Our departure from New York was marked by the

usual crowd and excitement-friends come to bid farewell-the hurrying to and fro between ship and shore-and finally, as our great vessel moved slowly from her moorings, the casting of pennies into the water as a means of appeasing the evil spirits of the deep-the waving of handkerchiefs and other demonstrations of affection-the earnest looking to catch the last view of friends any one who has ever started on such a voyage knows all about this. Byron has truly said:

"It is an awkward sight
To see one's native land receding through
The growing waters; it unmans one quite,
Especially when life is rather new."

He means, we imagine, when "life is rather new' in such experiences.
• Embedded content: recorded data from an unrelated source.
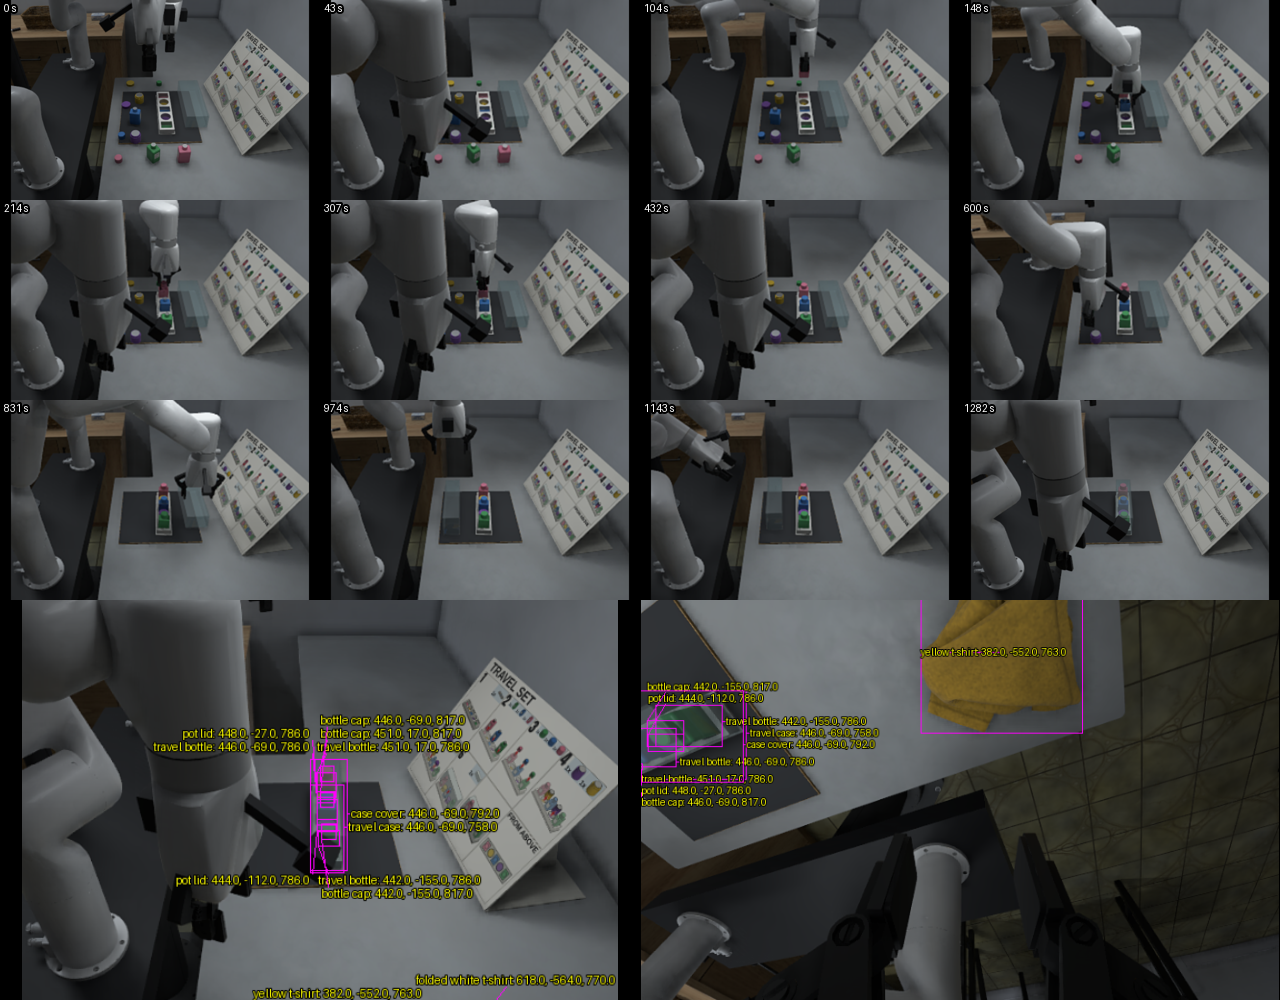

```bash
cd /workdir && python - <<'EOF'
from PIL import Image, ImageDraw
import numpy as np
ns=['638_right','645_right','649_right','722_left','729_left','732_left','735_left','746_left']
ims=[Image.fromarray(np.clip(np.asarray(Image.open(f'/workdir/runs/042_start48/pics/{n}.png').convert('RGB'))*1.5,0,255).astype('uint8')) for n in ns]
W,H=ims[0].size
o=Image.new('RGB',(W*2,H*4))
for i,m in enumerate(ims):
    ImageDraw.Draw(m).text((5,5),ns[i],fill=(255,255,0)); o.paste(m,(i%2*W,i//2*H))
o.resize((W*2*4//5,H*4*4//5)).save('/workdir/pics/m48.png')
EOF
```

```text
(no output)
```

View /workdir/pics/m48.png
A first ocean trip, surely, gives rise to sensations never before felt; but the effect on all persons is not always the same. For ourselves, we are free to admit that we were keenly sensible to the truth of the remarks of Madame de Staël, that "it becomes a much more serious matter to quit one's country, when in going away it is necessary to cross the sea. Everything," she says, "is solemn in a voyage of which the ocean marks the first steps: it seems that an abyss opens behind you, and that the return may be forever impossible. Moreover, the sight of the sea always makes a profound impression; it is the image of the Infinite which attracts the soul incessantly, and in which, without cessation, the soul appears to lose itself."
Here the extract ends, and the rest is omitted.